Abstract

The complexity of the emotional presentation of users to Artificial Intelligence (AI) virtual assistants is mainly manifested in user motivation and social emotion, but the current research lacks an effective conversion path from emotion to acceptance. This paper innovatively cuts from the perspective of trust, establishes an AI virtual assistant acceptance model, conducts an empirical study based on the survey data from 240 questionnaires, and uses multilevel regression analysis and the bootstrap method to analyze the data. The results showed that functionality and social emotions had a significant effect on trust, where perceived humanity showed an inverted U relationship on trust, and trust mediated the relationship between both functionality and social emotions and acceptance.
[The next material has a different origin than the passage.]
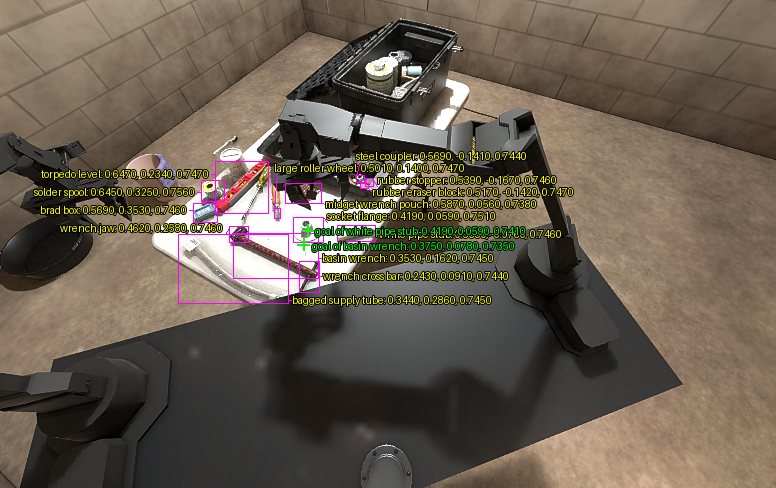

The findings explain the emotional complexity of users toward AI virtual assistants and extend the transformation path of technology acceptance from the trust perspective, which has implications for the development and design of AI applications.

Highlights

  • With the advancement of AI technology, there are increasing numbers of Artificial Intelligence (AI) applications, such as service robots, chatbots, and AI virtual assistants (Gummerus et al, 2019)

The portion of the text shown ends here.